Acellular ventricular extracellular matrix cell loading was a passive process; a cell solution was loaded onto both the superior and anterior surface of the scaffold, respectively. The cell loading process may be described as passive migration-seeding; diffusion represents the active process of cell migration with a 3D matrix, without bioreactor-mediated control. This diffusion process relies on static culture conditions and matrix characteristics. Passive-seeding limits the degree to which myocytes can permeate the scaffolds, thus limiting AVEM twitch force and contractile frequency, due to the diminished number of functional interactions occurring toward the centre of the construct. A more effective cell seeding and dynamic culture protocol must be developed, to ensure cell-matrix infiltration. Cell loading techniques of direct scaffold injection coupled with diffusion loading or fibrin gel cell entrapment may be employed.

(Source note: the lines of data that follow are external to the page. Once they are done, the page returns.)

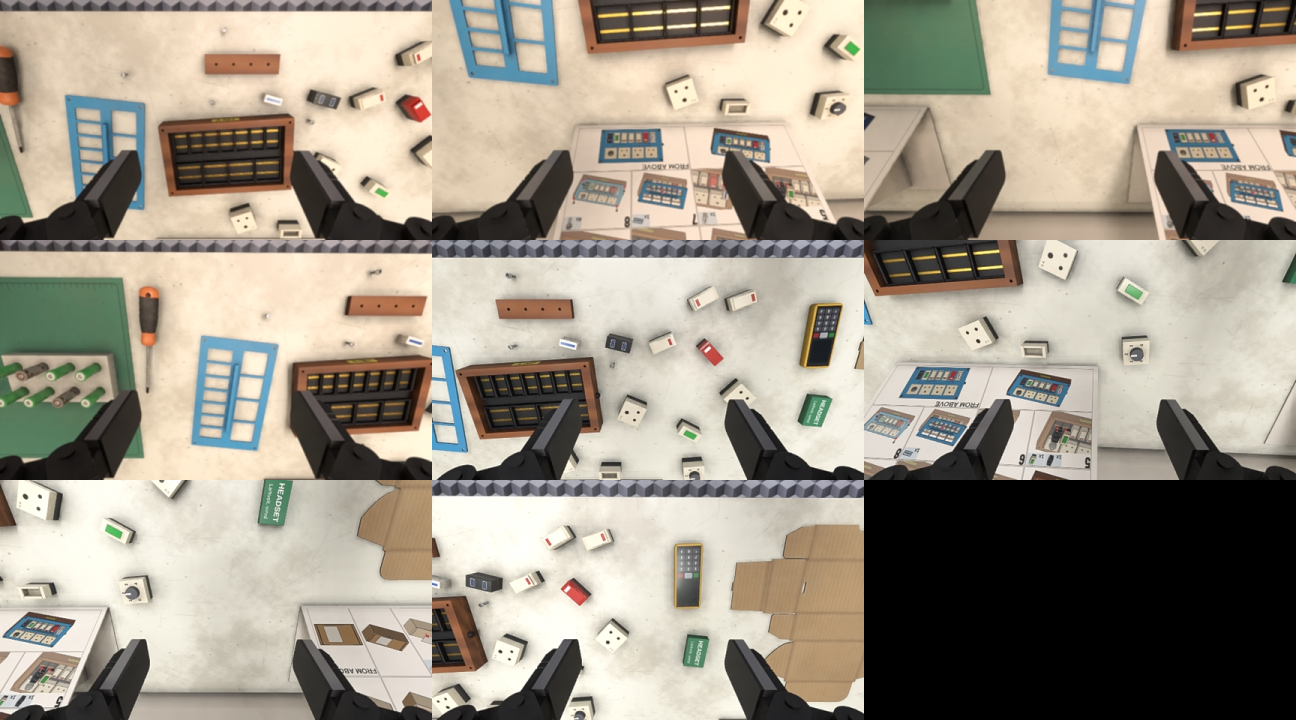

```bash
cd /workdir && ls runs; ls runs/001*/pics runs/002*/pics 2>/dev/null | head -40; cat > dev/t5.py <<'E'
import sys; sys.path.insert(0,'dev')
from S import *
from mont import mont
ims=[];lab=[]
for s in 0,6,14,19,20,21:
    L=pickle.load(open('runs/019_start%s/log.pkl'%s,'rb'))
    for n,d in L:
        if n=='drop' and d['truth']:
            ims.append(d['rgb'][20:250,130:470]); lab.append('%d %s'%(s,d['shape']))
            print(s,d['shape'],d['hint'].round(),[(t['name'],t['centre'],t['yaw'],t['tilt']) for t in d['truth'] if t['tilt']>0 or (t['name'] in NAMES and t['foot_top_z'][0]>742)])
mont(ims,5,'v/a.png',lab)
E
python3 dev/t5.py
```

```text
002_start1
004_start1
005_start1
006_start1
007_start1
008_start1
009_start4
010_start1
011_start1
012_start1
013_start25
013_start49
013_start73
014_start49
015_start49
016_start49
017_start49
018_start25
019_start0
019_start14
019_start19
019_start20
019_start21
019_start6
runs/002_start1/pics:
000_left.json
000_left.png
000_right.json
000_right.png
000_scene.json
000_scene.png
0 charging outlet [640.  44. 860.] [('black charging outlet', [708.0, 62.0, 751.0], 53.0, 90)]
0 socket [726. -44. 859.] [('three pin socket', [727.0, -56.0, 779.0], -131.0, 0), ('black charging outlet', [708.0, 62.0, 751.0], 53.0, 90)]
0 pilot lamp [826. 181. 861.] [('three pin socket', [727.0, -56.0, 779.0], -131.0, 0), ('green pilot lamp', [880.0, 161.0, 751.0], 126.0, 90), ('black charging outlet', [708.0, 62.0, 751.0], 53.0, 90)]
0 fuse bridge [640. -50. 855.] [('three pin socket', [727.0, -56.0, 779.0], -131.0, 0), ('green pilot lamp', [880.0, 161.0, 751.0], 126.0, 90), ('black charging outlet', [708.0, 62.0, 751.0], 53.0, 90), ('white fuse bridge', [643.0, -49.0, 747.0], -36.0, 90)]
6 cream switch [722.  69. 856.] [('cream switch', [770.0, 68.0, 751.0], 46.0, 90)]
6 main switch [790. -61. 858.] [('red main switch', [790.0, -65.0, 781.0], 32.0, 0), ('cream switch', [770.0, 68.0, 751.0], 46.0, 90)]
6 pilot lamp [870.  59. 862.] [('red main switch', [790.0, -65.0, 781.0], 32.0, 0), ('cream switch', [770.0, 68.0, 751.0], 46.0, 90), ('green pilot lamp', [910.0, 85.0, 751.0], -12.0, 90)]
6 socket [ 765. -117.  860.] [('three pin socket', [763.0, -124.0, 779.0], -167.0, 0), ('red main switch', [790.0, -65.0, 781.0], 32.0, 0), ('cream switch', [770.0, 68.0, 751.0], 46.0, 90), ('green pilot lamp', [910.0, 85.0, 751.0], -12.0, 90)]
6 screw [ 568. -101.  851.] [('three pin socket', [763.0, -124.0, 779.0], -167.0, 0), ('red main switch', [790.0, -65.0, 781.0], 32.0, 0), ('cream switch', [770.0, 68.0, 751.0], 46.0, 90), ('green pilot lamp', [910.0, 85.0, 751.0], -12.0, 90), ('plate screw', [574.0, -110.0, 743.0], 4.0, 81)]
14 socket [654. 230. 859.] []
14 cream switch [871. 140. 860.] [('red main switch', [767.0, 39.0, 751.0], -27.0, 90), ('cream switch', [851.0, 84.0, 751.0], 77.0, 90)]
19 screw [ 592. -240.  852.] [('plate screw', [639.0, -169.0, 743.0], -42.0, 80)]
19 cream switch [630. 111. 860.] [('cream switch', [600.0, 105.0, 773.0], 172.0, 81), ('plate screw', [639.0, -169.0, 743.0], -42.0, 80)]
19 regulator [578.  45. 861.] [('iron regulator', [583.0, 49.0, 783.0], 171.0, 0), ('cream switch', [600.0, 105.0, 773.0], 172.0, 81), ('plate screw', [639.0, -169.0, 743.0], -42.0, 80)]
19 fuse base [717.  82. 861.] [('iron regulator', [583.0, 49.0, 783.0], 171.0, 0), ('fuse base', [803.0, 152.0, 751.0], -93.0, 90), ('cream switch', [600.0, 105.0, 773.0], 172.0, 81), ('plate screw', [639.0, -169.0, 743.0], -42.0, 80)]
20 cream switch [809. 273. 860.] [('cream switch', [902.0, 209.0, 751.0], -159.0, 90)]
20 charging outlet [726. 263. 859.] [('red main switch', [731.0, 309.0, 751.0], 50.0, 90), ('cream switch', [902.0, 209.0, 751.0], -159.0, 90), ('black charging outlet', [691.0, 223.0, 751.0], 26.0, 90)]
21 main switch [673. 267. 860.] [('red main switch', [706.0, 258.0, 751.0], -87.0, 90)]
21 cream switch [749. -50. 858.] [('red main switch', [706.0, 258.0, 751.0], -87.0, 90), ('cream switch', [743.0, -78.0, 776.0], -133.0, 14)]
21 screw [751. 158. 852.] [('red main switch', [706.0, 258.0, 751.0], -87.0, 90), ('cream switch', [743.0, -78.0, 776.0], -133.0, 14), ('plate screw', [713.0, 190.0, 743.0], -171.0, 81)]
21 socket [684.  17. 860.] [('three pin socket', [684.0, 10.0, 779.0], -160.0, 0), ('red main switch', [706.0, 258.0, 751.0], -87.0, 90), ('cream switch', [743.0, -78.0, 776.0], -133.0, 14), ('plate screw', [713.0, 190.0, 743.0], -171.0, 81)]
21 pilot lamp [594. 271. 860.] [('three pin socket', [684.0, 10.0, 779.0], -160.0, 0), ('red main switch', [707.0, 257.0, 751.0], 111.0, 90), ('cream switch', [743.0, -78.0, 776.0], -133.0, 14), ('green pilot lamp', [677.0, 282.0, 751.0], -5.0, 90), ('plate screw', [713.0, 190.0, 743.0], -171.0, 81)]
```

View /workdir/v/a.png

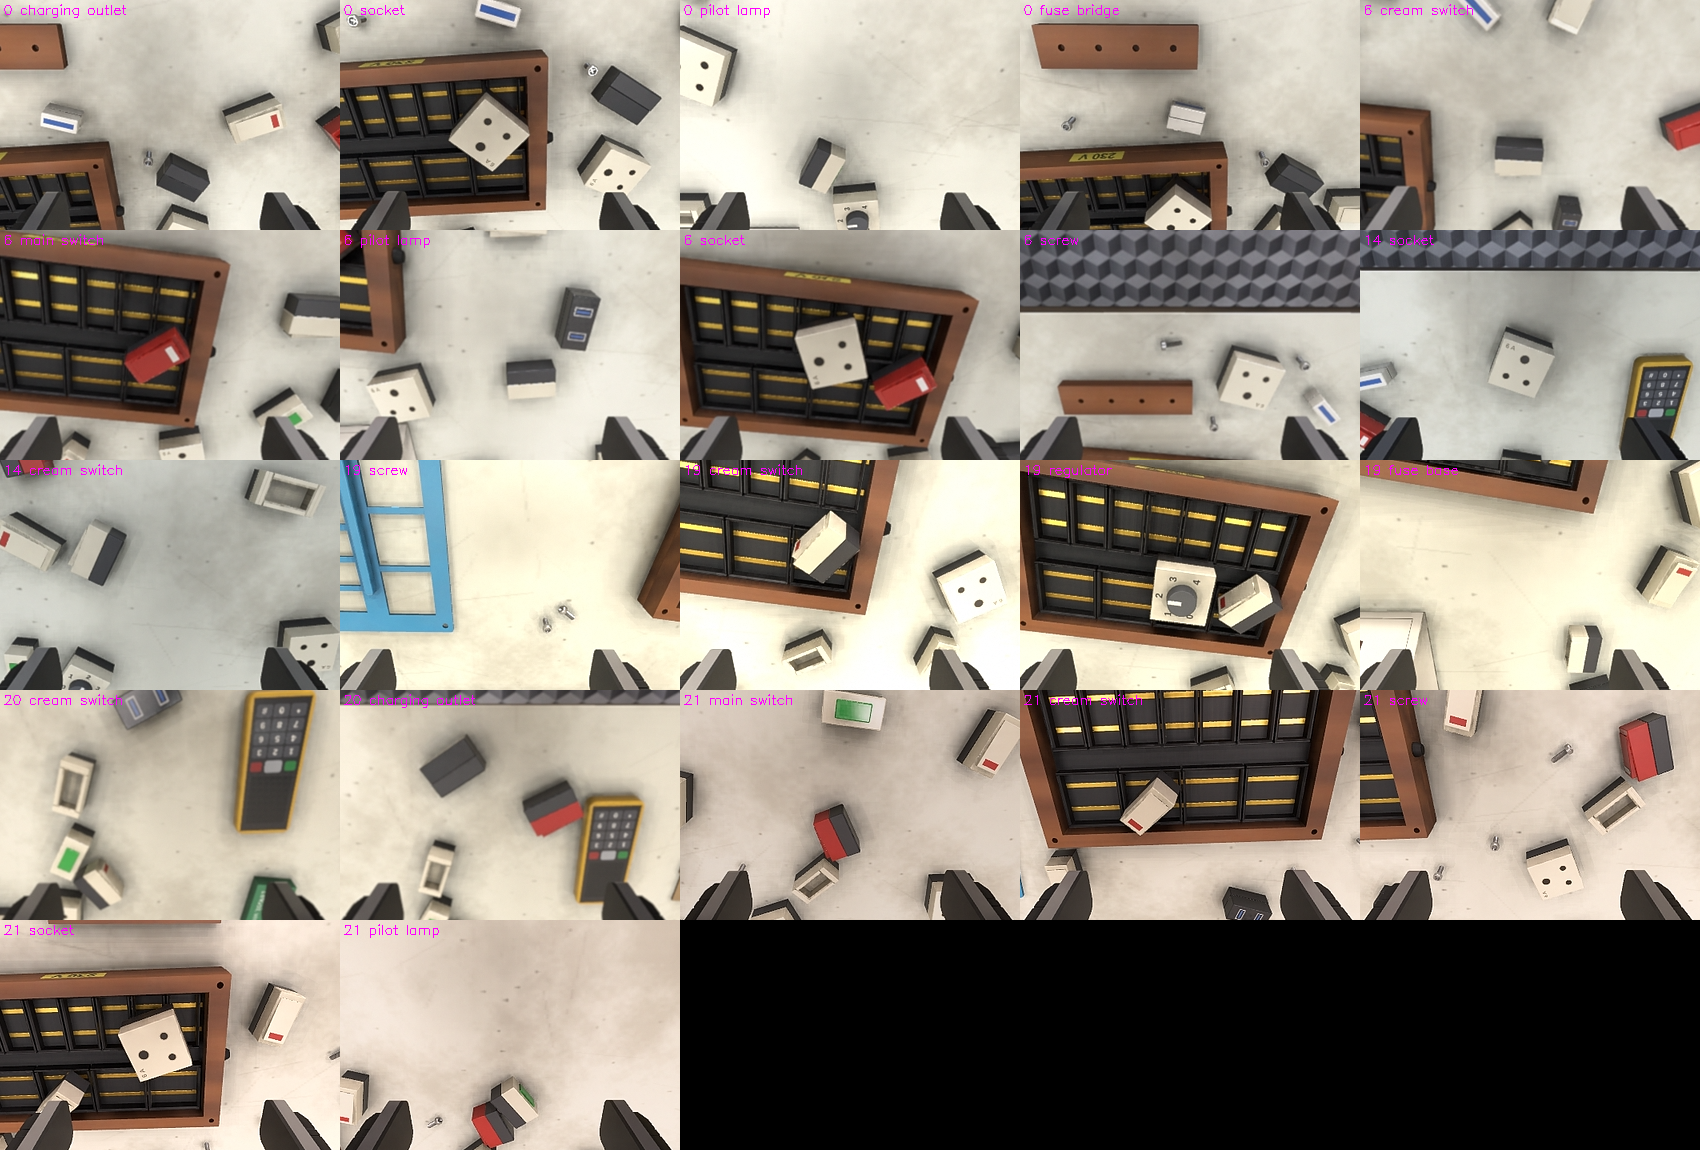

Acellular ventricular extracellular matrix must be characterized to define mechanical and electrical properties, to ensure comprehensive function as regenerative scaffolds for cardiac myocyte delivery. Chronologic studies to define time to peak AVEM function in culture and time at which AVEM cells interact with the native heart. This information would serve to define variables to condition the tissue in future bioreactor studies. After AVEM optimization, clinical implantation presents two options for application. The first is determination of in vivo model integration and vascularization capabilities; patch overlay on existing tissue to provide a regenerative cell delivery mechanism. Another application would be as 3D bioengineered heart muscle for complete replacement of nonfunctional tissue.
This foundation AVEM model has shown feasibility as a unique platform concept in bioengineering 3D artificial heart muscle. There are multiple validation considerations to further optimize the AVEM model. Primarily, optimization is required on a cellular level, through seeding methodology, with further mechanical and electrical validation by chronologic and bioreactor development studies. Acellular ventricular extracellular matrix has the potential to be a tissue-engineered cell delivery platform for the treatment of LVSD and ESHF.